For this issue's Portfolio section, Dutch photographer Viviane Sassen has prepared a set of new and as yet unpublished images which show what has made her unique as an artist throughout her career and in the current phase of her visual creation. This work is accompanied by an essay by curator and writer Josseline Black.
Also in Electra 14, essayist and curator Juan Manuel Bonet, former director of the Reina Sofia Museum, analyses the writings on art by Nobel prize-winning poet Octavio Paz; Italian philosopher Dario Gentili comments on a sentence by Robert Musil taken from The Man without Qualities; on the bicentenary of Baudelaire's birth, Ana Rocha, music critic and researcher, evokes the author of The Flowers of Evil and his relationship with Wagner's music; Carla Baptista and Paulo Pena discuss political journalism and the relationship between journalists and former US president Donald Trump; and writer Rui Manuel Amaral describes the city of Porto, both real and imaginary.
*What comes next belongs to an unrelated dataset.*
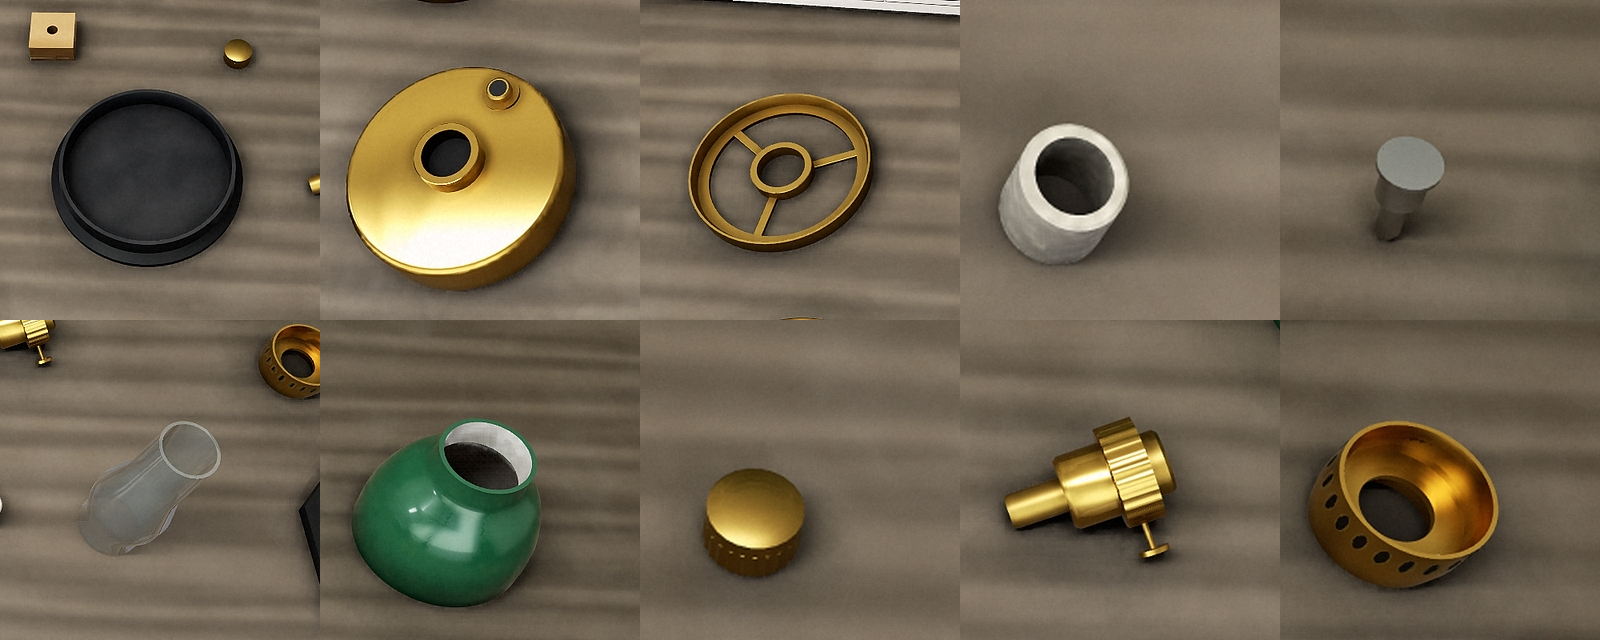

Also in this issue, Spanish architect and editor Moisés Puente analyses a new way of understanding architecture constructed from images and architectural photography; art historian Gillian Sneed writes about the work of Portuguese artist Gaëtan from the critical methodologies of queer theory; curator Julia Albani gives an account of the 17th edition of the Venice Biennale of Architecture; essayist João Oliveira Duarte talks about The Complete Poems of Hölderlin; and diplomat Bernardo Futscher Pereira offers his thoughts on the word "bazooka".